Obzwar im Innersten aufgestürmt und empört, wußte er sich zu zwingen und zu stimmen, um gemessenen Tones die Törin zu fragen:

»Brunhild, ist das Ihr letztes Wort?«

»Ja.«

Ohne Heftigkeit, aber fest faßte er ihre Hand und zog sie ans Fenster.

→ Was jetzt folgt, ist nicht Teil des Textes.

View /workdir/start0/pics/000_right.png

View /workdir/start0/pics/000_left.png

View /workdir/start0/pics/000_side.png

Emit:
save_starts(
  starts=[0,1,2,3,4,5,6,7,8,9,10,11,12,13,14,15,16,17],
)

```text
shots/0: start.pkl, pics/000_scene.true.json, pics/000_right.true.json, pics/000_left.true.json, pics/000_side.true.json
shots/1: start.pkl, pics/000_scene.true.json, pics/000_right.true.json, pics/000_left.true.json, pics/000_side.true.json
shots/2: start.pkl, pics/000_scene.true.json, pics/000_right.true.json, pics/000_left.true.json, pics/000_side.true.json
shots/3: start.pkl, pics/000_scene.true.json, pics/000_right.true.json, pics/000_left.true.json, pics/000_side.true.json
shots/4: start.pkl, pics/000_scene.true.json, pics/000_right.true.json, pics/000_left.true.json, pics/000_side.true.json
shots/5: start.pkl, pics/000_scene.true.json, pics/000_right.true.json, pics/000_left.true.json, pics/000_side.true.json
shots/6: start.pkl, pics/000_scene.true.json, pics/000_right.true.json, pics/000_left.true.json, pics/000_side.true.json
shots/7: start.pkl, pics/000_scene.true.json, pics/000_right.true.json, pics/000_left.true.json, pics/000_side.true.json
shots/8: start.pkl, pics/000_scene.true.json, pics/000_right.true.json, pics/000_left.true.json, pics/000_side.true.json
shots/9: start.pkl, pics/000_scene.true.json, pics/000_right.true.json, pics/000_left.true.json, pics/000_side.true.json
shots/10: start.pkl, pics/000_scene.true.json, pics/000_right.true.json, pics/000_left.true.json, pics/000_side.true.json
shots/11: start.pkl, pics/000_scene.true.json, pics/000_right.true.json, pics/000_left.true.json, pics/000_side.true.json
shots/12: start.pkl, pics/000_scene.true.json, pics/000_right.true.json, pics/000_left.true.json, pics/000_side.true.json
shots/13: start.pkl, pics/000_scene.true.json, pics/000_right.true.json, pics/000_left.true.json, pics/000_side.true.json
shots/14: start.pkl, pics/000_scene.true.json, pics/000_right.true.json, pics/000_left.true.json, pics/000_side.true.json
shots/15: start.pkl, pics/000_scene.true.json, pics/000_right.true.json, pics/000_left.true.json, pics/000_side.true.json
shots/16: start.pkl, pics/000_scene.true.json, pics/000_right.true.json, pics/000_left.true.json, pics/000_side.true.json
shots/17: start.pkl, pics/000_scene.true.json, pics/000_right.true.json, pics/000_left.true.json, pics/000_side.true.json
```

»Fräulein von Hohenauf, sehen Sie dort drüben am Scheitel des Schreckhorns die zwei so nahe beisammenhängenden und doch ewig getrennten Schneewolken?«

»Was soll das, mein Herr?«

»Das Volk nennt die beiden Schneeflocken dort die zwei verdammten Seelen und erzählt eine schaurige Sage von ihnen. Sehen Sie genau hin! Das Bild unserer Zukunft steht vor Ihren Augen.«

»Sie dichten, mein Herr.«

»Nein, ich prophezeie. Wir werden als zwei verdammte Seelen nebeneinander stehen, und doch hätten wir mitsammen zwei selige sein können. Sie hätten mich – o, mit wie wenig Mühe! zum glücklichsten Manne gemacht und ich, für welchen Frauen, so schön wie Sie, das Leben und mehr als das Leben hingegeben hätten, ich würde Sie wie eine Mutter geehrt, wie eine Schwester beschützt, wie eine Tochter behütet und wie eine Geliebte geliebt haben. – Vorbei!«

Er ließ ihre Hand los, trat zurück und sagte noch mit einer tiefen Verbeugung: »Ich habe die Ehre, Ihnen eine gute Nacht zu wünschen. Morgen werde ich Ihnen meine Ansichten mitteilen und die Ihrigen entgegennehmen, wie wir unser Nebeneinanderleben möglichst wenig unbehaglich einrichten können. Für heute nur noch dies eine: Fräulein Brunhild von Hohenauf, Sie haben mich einen Käufer, Ihren Käufer, gescholten. Wohlan, jetzt und immer verschmäht der Käufer, über die Ware zu verfügen.«

Damit ging er, und als er gegangen, brach ihre Stärke, ihr Stolz, ihr Wahnwitz doch zusammen. Vernichtet sank sie auf einen Stuhl, und die unnatürliche, ja frevelhafte Gespanntheit ihres Wesens suchte und fand einen vulkanisch-heftigen Ausbruch in krampfhaftem Schluchzen.